Степан действительно был подле поруба с Иваном и с первого взгляда узнал своего князя, хотя в грязном, заросшем бородой, осунувшемся человеке не вдруг можно было признать отчаянного предводителя берладников. Но милость князя, поместья и молодая жена с малым дитём перетянули преданность прежнему господину. И лишь позже, когда Константин Серославич отпустил его, сломя голову прискакал Степан в Иринин монастырь и долго каялся в грехе клятвопреступления.
Игумен Анания, принимавший исповедь боярина, сперва в душе возрадовался - дескать, получил сполна за свои грехи и крамольные мысли Берладник. Но после устыдился сих помыслов, сам долго молился, прося Господа вразумить его - и простил Ивана Ростиславича. Был Берладник тогда молод, весел, бесшабашен. А ныне жизнь потрепала и казнит его предательство сильных мира сего. Игумен Анания решил заступиться за узника, воззвав к разуму Юрия Владимирича. А внемлет ли князь служителю Божью - того неведомо. Но хоть совесть будет чиста.

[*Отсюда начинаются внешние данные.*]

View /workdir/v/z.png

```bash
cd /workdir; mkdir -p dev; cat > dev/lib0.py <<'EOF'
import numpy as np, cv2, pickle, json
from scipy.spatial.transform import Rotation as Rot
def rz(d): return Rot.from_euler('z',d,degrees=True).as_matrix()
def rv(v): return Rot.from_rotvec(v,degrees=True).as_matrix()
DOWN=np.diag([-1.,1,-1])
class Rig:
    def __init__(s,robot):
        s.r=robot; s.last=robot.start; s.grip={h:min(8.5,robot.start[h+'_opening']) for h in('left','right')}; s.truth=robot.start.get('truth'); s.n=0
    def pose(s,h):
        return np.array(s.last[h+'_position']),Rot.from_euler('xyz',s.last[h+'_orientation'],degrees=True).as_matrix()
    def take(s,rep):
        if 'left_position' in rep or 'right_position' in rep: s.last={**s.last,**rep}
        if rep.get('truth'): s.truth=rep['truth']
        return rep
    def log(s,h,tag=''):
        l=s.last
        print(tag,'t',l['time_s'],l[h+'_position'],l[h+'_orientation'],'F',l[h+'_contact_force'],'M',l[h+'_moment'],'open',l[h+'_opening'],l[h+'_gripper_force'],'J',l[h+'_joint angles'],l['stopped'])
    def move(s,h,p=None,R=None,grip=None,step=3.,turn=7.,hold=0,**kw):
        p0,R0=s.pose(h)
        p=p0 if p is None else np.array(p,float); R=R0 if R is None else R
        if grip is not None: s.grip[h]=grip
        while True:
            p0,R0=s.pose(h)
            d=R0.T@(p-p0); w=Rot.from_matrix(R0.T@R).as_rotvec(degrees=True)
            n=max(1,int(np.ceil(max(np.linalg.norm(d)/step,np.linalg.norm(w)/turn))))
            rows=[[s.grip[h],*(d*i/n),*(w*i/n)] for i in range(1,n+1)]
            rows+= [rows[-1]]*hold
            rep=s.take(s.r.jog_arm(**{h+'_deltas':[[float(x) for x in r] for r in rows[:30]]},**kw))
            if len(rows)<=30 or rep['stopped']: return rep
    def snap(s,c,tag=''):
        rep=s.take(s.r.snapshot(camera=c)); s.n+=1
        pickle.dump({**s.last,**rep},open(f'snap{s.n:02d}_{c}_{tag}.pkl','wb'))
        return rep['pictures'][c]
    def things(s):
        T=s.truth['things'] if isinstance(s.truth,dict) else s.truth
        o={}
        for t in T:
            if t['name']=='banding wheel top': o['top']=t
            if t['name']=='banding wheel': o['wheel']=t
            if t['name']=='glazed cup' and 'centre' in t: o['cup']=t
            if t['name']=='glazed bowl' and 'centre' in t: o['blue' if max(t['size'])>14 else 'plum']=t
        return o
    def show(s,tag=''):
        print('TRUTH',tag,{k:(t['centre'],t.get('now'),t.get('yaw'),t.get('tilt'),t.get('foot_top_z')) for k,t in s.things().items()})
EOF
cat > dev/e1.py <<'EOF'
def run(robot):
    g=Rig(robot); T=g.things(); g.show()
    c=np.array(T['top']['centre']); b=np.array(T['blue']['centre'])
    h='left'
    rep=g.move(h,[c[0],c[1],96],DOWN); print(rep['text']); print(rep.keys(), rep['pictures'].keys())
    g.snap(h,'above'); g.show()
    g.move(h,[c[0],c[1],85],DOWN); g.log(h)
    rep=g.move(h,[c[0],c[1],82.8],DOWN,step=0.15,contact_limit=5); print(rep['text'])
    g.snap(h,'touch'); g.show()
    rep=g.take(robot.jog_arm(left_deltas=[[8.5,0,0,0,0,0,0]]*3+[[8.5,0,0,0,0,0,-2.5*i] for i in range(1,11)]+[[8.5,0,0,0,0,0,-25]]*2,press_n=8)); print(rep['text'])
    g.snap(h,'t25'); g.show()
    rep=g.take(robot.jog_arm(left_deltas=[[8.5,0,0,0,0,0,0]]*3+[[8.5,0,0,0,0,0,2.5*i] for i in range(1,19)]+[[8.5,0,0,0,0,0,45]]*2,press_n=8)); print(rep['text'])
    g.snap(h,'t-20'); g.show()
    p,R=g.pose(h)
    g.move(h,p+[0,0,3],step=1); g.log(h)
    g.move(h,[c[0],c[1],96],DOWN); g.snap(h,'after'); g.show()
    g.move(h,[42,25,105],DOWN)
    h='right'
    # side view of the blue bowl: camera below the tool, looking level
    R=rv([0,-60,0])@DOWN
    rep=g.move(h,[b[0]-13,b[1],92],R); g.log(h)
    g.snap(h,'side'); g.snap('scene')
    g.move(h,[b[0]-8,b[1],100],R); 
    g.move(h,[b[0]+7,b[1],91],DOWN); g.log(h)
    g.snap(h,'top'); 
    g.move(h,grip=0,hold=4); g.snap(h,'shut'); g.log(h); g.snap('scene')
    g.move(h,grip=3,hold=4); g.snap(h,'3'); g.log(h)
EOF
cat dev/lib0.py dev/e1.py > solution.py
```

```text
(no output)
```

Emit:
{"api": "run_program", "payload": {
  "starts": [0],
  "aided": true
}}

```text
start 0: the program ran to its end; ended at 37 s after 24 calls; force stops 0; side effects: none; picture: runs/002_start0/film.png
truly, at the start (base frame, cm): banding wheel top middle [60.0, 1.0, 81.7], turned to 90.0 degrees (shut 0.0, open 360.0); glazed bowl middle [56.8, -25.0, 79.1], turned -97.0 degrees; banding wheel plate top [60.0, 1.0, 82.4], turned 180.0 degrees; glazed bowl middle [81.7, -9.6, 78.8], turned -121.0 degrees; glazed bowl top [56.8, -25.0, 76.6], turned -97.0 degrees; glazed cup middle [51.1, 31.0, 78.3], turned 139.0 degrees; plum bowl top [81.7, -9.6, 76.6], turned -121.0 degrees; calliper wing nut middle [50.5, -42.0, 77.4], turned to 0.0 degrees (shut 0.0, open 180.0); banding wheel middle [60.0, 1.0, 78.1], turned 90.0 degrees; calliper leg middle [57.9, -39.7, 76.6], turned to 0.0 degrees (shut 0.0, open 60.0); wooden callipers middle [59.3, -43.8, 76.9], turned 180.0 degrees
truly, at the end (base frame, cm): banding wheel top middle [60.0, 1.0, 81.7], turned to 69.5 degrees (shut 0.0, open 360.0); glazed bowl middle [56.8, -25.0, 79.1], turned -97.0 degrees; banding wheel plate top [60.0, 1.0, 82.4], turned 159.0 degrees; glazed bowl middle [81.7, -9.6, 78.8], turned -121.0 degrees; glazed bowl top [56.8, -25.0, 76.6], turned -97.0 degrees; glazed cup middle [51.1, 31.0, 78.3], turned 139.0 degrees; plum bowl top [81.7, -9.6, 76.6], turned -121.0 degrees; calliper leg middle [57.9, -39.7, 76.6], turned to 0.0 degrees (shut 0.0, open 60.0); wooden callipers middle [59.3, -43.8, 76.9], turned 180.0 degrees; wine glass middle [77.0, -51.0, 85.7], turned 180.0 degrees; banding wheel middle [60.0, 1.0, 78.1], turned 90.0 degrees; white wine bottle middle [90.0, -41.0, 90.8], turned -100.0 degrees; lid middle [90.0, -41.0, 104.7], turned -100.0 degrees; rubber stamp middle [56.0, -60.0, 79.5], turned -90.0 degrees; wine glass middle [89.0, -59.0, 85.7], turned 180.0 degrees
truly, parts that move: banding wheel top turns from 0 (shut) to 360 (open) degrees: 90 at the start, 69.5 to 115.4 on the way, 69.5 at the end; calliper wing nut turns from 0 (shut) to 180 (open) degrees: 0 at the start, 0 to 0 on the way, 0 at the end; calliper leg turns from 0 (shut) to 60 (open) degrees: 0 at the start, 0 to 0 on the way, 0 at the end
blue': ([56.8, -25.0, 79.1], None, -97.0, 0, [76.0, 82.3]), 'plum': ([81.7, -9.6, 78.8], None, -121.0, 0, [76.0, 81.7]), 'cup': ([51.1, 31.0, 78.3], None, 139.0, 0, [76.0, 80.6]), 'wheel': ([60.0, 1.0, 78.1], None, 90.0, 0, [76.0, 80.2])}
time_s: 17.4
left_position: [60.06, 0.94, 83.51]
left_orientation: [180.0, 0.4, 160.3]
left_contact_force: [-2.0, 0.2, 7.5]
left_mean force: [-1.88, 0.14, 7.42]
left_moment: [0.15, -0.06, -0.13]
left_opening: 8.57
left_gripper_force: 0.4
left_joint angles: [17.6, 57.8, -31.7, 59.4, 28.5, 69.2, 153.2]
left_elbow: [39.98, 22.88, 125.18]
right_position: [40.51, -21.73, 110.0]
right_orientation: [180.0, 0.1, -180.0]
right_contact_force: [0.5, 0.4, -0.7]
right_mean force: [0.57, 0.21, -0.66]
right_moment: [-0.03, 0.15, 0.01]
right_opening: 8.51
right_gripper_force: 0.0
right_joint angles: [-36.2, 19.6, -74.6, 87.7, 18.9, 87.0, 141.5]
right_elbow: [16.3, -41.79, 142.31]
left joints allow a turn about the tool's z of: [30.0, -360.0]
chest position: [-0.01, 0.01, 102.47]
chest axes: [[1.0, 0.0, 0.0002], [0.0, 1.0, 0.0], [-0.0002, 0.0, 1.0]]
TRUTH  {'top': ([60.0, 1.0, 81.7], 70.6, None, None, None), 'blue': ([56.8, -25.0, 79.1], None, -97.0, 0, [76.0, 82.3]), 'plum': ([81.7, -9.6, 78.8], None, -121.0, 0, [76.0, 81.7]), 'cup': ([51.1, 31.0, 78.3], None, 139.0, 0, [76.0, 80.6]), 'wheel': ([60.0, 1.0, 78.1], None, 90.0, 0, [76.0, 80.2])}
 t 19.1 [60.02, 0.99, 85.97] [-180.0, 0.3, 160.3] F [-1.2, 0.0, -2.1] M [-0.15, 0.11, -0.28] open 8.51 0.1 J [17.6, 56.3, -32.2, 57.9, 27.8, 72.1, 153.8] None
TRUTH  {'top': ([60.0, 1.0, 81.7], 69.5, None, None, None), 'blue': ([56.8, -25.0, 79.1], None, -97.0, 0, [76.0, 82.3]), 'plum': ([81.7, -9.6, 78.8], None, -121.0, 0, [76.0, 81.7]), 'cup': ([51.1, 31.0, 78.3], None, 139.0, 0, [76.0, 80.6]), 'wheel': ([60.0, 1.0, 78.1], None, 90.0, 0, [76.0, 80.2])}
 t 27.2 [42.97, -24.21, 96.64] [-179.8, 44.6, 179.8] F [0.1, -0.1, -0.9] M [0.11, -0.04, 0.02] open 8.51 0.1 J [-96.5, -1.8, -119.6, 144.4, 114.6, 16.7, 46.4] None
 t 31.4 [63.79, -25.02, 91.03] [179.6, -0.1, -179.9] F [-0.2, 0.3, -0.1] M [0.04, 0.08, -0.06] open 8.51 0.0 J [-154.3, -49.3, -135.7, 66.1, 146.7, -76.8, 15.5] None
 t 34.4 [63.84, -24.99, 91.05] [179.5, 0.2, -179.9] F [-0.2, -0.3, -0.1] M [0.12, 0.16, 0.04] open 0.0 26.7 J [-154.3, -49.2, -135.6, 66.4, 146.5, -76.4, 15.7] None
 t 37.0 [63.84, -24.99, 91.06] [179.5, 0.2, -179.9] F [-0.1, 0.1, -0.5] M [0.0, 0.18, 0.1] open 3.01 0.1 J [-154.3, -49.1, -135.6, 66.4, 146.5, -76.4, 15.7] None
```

Так и случилось, что на другой день, когда Иван с трепетом ждал, когда за ним придут, и вздрагивал от каждого шага, возок игумена остановился у княжьего крыльца.
Подобно отцу своему, Мономаху, Юрий любил одаривать монастыри. На севере строил храмы, отписывал дикие неухоженные земли монастырской братии, да и жена его, гречанка, тоже, едва поселившись на севере Руси, рьяно взялась за богоугодные дела. Потому игумена встретили с почётом и проводили к князю.
Тот вошёл сразу от боярского совета, мрачный, насупленный, ибо иные из бояр ни с того ни с сего стали с ним спорить. Одного-двух Долгорукий ещё мог бы приструнить, но за этими стояла добрая половина Киева. Сам тысяцкий Шварн встал против него. А за ним сила! Есть в числе его приятелей те, что стоят за Ростислава Смоленского, есть те, кто добрым словом вспоминает Всеволода Ольжича, а есть и вовсе крамольники - они звали на стол Изяслава Мстиславича и в любой час готовы поклониться его сыну Мстиславу. Чуть даст он слабину иль чересчур сильно прижмёт строптивцев - и призовут они другого князя. Также было с его братом Вячеславом Владимиричем.
- Прости, отче, что заставил ждать! - коротко бросил Юрий, входя в палату. - Но советники мои зело упрямы. Будто и не слуги они мне, а лютые вороги!
- У дурного хозяина всегда псы злые, - молвил Анания.
- Ты это про что, отче? - насторожился Юрий. - Аль меня хулишь?
- Хулить князя - не моё дело. Мы - слуги Божьи. Наше дело - обо всей Руси молиться, а мирские дела между мирянами пускай решаются, - смиренно ответил Анания. - Однако же приставлены мы быть пастырями душ человеческих, дабы оберегать их от соблазнов и пороков. Слово Божье пороки врачует, как лекарь врачует раны телесные.
- Мнишь, нездоров я? - угадал Юрий.
- Неведомо мне, что у тебя на сердце, - снова уклонился от ответа игумен. - А только по делам и награды бывают. Сказать ли тебе притчу?
- Не надо, - отмахнулся Юрий. - Прежде наслушался. Ежели имеешь что против меня - скажи. Ты Божий человек, про твою святость молва идёт. Так говори без страха.
Анания улыбнулся - падок был старый игумен на лесть.
- Не диво мне, что бояре, кои должны быть верными слугами твоими, от тебя отворотиться готовы, - заговорил он. - Тяжко быть верным, когда ведаешь наверняка, что за верность тебе не награды, а лютая смерть дожидается.
- Я, если и казнил кого, так не в Киеве.
- Но из Киева верного слугу твоего отдаёшь врагам на растерзание!
- О ком ты?
- Служил тебе Иван Ростиславов сын, прозываемый Берладником?
- Служил, - кивнул Юрий, начиная понимать, куда клонит игумен.